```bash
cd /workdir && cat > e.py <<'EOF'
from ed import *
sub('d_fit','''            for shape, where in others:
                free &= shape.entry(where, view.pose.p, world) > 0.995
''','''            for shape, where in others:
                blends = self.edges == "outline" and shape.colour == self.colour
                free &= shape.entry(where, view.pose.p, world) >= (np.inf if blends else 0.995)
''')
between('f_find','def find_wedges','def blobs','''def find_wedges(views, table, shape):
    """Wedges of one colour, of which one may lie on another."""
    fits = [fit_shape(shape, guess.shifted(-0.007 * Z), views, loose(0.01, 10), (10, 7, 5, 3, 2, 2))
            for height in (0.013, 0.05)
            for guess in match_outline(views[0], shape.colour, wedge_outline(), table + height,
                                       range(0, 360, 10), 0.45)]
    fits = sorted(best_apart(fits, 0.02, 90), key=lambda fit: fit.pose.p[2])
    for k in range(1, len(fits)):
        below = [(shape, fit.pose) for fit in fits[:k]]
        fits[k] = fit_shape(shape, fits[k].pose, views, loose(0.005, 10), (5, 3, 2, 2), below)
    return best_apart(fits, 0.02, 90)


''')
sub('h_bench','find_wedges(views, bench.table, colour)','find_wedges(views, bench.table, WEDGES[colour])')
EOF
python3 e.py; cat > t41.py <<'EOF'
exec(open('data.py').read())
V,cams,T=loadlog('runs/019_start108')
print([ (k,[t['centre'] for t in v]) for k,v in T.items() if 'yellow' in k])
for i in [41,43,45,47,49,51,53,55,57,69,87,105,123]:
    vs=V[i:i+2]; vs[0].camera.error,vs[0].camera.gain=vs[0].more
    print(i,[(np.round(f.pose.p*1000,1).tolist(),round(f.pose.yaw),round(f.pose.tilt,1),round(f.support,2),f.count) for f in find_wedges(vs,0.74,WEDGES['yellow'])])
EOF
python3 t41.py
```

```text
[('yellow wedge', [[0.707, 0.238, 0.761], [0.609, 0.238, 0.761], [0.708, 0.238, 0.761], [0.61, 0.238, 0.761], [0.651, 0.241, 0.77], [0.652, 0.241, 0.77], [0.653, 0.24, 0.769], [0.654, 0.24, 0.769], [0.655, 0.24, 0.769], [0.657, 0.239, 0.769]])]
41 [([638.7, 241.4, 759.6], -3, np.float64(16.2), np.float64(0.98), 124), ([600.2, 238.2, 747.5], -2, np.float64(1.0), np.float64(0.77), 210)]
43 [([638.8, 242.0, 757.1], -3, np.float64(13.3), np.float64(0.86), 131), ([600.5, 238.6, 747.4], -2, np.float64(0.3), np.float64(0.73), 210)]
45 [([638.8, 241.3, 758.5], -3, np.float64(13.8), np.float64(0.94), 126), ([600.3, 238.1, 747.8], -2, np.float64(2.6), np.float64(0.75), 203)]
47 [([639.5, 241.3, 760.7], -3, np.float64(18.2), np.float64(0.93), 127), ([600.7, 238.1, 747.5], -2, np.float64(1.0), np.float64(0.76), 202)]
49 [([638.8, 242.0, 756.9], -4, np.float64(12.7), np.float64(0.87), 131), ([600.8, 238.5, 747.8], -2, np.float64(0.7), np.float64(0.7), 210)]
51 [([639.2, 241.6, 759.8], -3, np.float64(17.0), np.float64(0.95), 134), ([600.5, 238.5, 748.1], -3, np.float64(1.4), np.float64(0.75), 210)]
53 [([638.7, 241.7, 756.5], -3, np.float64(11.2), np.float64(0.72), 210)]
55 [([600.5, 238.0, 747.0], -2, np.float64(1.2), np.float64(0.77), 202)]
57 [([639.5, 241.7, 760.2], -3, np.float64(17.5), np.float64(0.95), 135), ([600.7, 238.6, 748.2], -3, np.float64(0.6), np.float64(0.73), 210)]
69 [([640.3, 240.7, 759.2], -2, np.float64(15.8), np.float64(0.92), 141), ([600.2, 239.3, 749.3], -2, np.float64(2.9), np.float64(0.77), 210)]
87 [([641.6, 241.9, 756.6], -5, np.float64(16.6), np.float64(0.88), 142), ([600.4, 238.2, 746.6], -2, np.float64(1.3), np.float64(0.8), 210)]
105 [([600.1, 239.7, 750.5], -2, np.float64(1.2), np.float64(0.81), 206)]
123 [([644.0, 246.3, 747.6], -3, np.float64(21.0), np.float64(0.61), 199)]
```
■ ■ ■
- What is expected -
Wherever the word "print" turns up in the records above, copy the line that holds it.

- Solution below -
print([ (k,[t['centre'] for t in v]) for k,v in T.items() if 'yellow' in k])
    print(i,[(np.round(f.pose.p*1000,1).tolist(),round(f.pose.yaw),round(f.pose.tilt,1),round(f.support,2),f.count) for f in find_wedges(vs,0.74,WEDGES['yellow'])])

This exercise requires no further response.